O nosso mundo entre Fortunatus e Comte


O Renascimento viu nascer um mundo sob varinha de condão da Fortuna. A modernidade tardia, no final do século XIX, preferiu outro tipo de demiurgo, a Providência. Por isso mesmo, na literatura popular de 1500 temos o herói Fortunatus, aquele que ganhou uma bolsa que repunha sozinha o dinheiro gasto. Mas, nos anos de 1800, Comte ensinou o lema “saber para prover”. Somos os herdeiros dos dois ímpetos. O próprio nome fortuna já nem é entendido como sorte, mas como o montante de riqueza que se tem, e que só vale como riqueza se for por conta da sorte: um casamento, uma aventura, um negócio que deu certo e por aí vai. O risco permanece no horizonte. Mas, ao mesmo tempo, não queremos mais abrir mão da ciência e de seu correlato, o estado capaz de política social, que é nossa ânsia de eliminação do risco.

No interior entre o marco da Sorte e o da Providência-que-Sabe criamos as várias matizes do liberalismo. Falamos de liberais quando podemos não cortar a sorte de ninguém, o que implica em arrumar alguma coisa que apoie os que já nascem indicando menos sorte. Uma puericultura, uma pediatria e uma educação básica pedagogicamente informada são então o que a ciência acoplada ao estado providência pode dar para que a fortuna venha a aparecer em alguma floresta com a bolsa de produz dinheiro. Ser liberal implica em reconhecer diferenças e garantir a liberdade para que tais diferenças, todas, sejam fator de potencial crescimento e não de desvantagem e injustiça. Ser liberal é incentivar o risco do empreendimento, convocar forças criativas, e ao mesmo tempo não deixar que fiquem muitos para traz nesse trabalho de também poder jogar suas ideias e iniciativas nesse caldo de construção do futuro. Richard Rorty, um homem da nova velha esquerda americana, esta de Obama, apoiaria essas minhas definições. Um Europeu vindo da social democracia e da crítica desta, como Peter Sloterdijk, também.

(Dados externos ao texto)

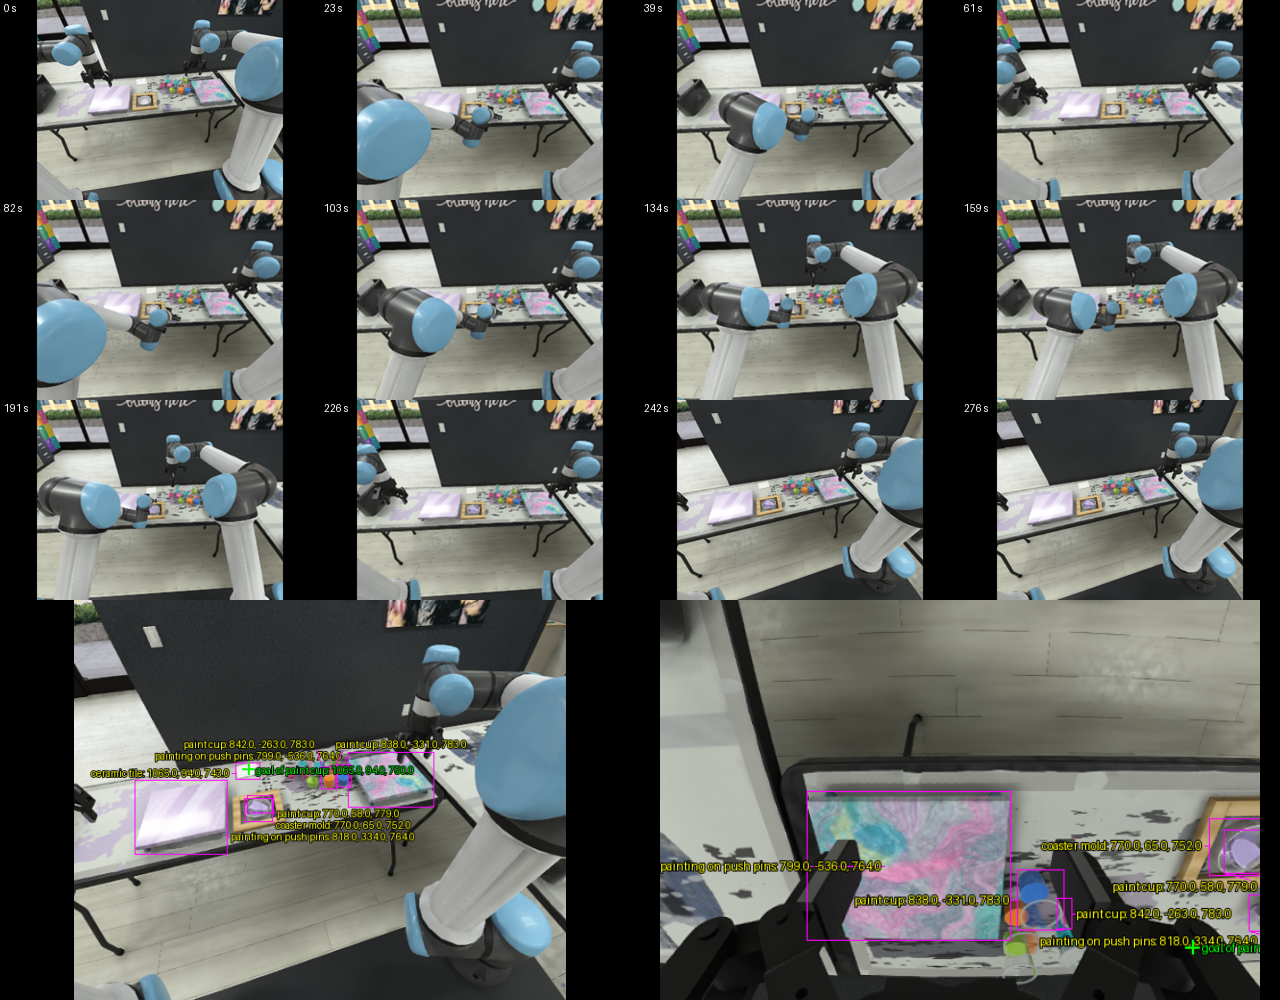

Não adianta “saber para prover” se não houver sorte, não adianta só a sorte se não pudermos ter mais pessoas que possam ser contempladas por ela no sentido positivo. Temos de manter no homem o espírito de aventura do Renascimento para que ele possa usufruir do espírito da modernidade tardia, ou seja, o “saber para prover” não pode vir a sufocar a sorte dando a todos a comodidade de saber tudo para prover tudo. Eis aí o drama: o “saber para prover”, uma vez levado adiante pelo estado moderno, não pode dizer que garante tudo a todos, mas sim algo de equilíbrio para os já inicialmente desafortunados. Se vai além disso, provendo os que já tem, não fica só injusto, mas mata o espírito de aventura necessário aos homens do reino da fortuna, da sorte, ou seja, estrangula o capitalismo. Não se pode querer ter os ovos de ouro e ao mesmo tempo jantar a galinha.

A maior parte do Ocidente gira em hoje em torno de variações dessa ideia de que temos de encontrar pontos interessantes no balanço entre aportes estatais e criatividade individual e empreendimento. Se o estado se torna paternalista e populista, certamente não fará isso só em relação aos pobres, fará isso também para os ricos, mais ainda, e acabará gerando um povo de bananas. Não se trata aqui mais de social-democracia versus liberalismo conservador. Faz tempo que os melhores pensadores abandonaram tal dicotomia. Trata-se de buscar algo como o lema “iniciativistas do mundo, não temam, inventem,  criem, cuidem”. Podemos sim encontrar mecanismos de incentivo da criação, iniciativa e cuidado nos mais diversos campos. Trata-se de uma política de solicitação de reconhecimento de setores e indivíduos por aquilo que esses setores e indivíduos iniciaram, pelo qual se arriscaram e cuidaram. Uma política de reconhecimento regada por um grande clima timótico, e não mais meramente erótico.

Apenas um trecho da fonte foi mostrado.